Andrew has deep experience in public pensions, having arrived in Denver from Austin, where he was the Deputy Director of the Teacher Retirement System of Texas (TRS). Prior to that, he served as the Benefits and Services Executive Officer at the California State Teachers’ Retirement System (CalSTRS). Further evidencing his leadership role in the world of institutional investors, Andrew was recently elected to the Board of Directors of the Council of Institutional Investors (CII).
As you approach your first anniversary, how are you finding the transition to PERA, which is a bit smaller than TRS, but no less focused on the members and beneficiaries?
The transition from TRS to PERA has been greatly facilitated by a terrific executive team, supportive Board, and welcoming stakeholders. While PERA is a smaller organization than either CalSTRS or TRS in terms of assets under management and the number of both members and beneficiaries, what strikes me as unique is the complexity of the plan. Five divisions within the plan means five sets of distinct stakeholders, each with their own set of concerns. Complexity aside, PERA, like CalSTRS and TRS, is hyperfocused on its members, beneficiaries, and mission, which drives a strong collaborative culture that makes working here a rewarding experience.
What would you say are the biggest challenges you are facing in 2025 as you assist the PERA Board in fulfilling their fiduciary responsibilities?
The biggest challenge we’re facing in 2025 is the volatility in the market. PERA’s funded status is below the median of US Public Pension funds, which amplifies market uncertainties and swiftly captures the attention of the plan sponsor (the Colorado General Assembly) and our stakeholders. A big part of my job involves supporting PERA’s Board of Trustees with helpful information and guidance on complex investment, actuarial, and fiduciary concepts; when there’s a lot of noise generated by relatively short-term market events, that cacophony can distract and disrupt focus on PERA’s 30-year horizon and working toward the full funding of the plan.
Direction from Washington reflects very different approaches from those of the recent past, especially with changes in regulatory and economic priorities. How is PERA accommodating these adjustments in its planning?
Great question. PERA has historically, and continues to be, focused on generating the best risk-adjusted returns possible. We pay close attention to regulatory changes and economic priorities in both our state as well as in Washington. Shifts in priorities from either place result in the executive team and Board of Trustees making policy decisions as appropriate to accommodate the policy requirements generated either by our plan sponsor in the Colorado Legislature or by the federal government. PERA’s talented investment team’s focus on investing in what we know has served us well regardless of which direction the political winds blow.
There’s no doubt that the focus on ESG & DEI priorities has changed significantly in the current political climate. In what way should institutional investors focus on developments in this area?

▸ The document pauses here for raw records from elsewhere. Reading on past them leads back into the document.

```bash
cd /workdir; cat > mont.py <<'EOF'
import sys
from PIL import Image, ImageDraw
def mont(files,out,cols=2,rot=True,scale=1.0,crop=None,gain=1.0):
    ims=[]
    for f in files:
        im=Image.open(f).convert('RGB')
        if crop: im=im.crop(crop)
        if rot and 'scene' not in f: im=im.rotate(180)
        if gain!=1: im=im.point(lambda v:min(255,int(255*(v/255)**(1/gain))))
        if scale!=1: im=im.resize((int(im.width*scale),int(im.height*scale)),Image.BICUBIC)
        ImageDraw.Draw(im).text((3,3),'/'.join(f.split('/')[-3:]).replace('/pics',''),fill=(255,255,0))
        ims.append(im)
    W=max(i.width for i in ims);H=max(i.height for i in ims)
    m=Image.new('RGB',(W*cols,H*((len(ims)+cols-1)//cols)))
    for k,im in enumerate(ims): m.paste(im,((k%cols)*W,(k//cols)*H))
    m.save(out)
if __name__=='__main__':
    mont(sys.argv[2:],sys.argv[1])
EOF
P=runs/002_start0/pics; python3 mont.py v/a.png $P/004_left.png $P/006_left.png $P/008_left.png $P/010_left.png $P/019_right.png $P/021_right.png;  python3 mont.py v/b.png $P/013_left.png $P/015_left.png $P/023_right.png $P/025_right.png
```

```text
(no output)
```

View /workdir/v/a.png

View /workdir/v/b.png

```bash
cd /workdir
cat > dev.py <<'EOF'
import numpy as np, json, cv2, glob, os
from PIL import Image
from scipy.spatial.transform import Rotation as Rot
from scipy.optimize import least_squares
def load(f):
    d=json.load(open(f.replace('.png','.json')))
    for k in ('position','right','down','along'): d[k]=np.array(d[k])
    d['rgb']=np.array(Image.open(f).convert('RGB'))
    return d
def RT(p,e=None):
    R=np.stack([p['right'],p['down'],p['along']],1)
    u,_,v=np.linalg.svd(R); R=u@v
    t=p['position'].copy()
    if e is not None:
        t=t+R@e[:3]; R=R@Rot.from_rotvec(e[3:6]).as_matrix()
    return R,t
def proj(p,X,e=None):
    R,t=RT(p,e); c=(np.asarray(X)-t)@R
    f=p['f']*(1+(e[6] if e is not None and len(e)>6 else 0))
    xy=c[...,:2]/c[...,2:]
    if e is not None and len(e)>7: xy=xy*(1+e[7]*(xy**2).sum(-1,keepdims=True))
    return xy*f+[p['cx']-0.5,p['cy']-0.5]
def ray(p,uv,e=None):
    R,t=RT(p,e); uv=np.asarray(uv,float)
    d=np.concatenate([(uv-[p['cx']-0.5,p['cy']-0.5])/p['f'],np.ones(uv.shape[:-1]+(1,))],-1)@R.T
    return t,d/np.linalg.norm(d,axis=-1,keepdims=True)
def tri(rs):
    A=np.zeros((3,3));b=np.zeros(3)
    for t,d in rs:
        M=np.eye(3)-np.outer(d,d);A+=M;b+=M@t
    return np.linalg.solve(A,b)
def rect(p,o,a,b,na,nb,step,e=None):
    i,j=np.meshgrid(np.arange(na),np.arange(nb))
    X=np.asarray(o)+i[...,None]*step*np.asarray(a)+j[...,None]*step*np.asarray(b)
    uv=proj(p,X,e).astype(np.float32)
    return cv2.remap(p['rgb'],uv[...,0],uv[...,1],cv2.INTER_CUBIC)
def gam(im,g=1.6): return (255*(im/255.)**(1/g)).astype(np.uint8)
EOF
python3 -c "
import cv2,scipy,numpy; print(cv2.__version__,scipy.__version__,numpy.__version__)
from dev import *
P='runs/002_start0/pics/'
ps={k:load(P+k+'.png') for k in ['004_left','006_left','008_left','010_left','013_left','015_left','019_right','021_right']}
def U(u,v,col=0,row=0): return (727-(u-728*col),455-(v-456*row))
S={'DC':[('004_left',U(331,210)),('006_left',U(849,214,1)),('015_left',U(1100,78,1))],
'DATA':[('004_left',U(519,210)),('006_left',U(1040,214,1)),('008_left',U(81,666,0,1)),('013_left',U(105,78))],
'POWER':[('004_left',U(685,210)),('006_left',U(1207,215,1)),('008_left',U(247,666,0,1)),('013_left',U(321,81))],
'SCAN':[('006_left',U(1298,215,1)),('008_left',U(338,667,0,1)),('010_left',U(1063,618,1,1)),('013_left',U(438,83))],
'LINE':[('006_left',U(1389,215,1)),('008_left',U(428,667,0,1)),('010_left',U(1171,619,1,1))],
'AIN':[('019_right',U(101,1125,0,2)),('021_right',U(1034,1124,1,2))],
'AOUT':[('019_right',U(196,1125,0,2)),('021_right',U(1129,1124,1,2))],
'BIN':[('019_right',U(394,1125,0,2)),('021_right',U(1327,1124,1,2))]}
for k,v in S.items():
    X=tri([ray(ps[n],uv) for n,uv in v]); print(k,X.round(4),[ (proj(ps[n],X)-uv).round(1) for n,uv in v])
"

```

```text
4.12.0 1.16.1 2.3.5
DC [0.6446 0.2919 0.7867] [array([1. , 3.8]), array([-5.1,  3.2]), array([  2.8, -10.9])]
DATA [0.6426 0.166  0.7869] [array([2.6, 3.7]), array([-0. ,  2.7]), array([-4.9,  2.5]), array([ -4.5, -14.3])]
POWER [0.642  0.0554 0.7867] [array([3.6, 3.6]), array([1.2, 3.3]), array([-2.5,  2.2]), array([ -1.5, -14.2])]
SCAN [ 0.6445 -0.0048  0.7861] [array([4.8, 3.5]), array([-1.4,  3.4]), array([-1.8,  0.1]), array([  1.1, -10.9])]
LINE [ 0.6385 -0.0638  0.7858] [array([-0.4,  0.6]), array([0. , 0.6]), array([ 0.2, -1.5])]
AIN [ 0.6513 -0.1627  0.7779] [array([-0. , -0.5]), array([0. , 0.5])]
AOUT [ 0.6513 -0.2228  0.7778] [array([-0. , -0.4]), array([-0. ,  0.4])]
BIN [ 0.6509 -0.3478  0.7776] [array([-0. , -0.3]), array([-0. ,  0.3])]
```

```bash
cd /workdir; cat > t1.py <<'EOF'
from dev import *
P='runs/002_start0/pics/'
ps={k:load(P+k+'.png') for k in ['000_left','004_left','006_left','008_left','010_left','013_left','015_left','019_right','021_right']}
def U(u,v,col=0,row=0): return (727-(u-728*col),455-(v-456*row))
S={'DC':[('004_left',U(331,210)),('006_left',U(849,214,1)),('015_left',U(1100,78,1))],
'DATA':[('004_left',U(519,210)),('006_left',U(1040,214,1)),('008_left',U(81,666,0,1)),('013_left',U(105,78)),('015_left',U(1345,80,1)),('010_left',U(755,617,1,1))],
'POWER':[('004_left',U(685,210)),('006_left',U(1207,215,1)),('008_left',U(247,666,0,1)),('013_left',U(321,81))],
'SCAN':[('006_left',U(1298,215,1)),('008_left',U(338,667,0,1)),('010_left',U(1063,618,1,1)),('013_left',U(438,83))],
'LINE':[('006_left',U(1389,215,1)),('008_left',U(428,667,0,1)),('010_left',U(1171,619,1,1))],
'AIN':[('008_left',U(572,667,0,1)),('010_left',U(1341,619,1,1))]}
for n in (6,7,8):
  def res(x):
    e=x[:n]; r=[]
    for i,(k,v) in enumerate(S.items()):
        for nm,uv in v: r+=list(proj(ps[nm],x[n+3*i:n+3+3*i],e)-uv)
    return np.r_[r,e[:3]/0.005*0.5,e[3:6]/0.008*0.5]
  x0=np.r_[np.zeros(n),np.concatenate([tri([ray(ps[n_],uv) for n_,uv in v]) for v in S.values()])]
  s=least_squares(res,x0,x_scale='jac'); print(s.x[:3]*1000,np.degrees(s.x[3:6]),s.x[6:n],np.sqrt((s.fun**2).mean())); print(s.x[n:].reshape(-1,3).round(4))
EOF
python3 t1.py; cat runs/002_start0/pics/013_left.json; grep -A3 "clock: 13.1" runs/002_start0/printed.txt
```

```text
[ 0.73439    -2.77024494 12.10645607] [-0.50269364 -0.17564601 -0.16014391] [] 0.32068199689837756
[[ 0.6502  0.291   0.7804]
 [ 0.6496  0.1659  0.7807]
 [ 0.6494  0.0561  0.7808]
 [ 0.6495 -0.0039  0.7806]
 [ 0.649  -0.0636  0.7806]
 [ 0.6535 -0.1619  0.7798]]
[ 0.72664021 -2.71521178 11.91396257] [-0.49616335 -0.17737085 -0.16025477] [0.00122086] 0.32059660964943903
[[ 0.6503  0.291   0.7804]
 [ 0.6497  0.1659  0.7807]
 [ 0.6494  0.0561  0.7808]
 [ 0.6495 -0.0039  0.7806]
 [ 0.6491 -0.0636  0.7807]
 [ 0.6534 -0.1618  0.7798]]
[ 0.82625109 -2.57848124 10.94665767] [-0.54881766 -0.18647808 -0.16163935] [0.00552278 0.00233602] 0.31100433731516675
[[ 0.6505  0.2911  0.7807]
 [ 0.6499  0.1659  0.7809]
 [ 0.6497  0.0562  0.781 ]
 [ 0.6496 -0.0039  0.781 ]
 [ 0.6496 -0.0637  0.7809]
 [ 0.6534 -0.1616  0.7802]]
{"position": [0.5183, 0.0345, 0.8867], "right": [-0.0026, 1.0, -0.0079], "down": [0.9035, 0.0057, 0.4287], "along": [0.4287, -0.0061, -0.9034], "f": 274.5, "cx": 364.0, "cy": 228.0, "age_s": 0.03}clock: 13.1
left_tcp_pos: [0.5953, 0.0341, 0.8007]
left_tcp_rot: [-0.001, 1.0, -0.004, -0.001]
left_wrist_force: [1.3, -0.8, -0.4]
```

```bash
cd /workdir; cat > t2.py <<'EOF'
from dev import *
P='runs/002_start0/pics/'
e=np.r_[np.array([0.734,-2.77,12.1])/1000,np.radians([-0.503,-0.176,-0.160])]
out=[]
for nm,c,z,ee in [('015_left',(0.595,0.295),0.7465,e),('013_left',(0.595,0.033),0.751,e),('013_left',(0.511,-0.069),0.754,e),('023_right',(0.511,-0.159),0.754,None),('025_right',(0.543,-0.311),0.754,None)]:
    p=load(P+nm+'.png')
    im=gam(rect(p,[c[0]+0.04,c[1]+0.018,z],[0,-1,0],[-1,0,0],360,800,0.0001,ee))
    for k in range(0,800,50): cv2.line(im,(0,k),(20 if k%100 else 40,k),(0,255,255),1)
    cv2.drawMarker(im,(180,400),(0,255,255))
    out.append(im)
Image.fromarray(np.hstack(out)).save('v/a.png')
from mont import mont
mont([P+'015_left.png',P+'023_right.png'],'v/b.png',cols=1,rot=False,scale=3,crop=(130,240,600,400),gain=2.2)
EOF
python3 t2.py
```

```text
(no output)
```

A timely question, and one that is on the minds of many people in the financial world. After years of focusing on making improvements in the DEI-related space, new direction from the federal government raises significant questions and debate, and related activities may now result in serious consequences. Many corporate entities and institutional investors have responded by dropping or repurposing DEI-related initiatives to avoid triggering penalties or negative interest from the federal government. ESG is a little more complicated as due diligence requires investors to consider risk, including risks that may be related to environmental, social, or governance factors. Sound investment principles and fiduciary duties require institutional investors (and really any serious investor) to comprehensively consider all risks that may impact returns. Poor governance, unsound practices, and disregard for rules and regulations will negatively impact investment returns, which in my opinion means institutional investors will continue to evaluate risk and make decisions accordingly.
Artificial Intelligence (AI) is altering the way we think about accomplishing various tasks. Do you see this trend coming into play at PERA?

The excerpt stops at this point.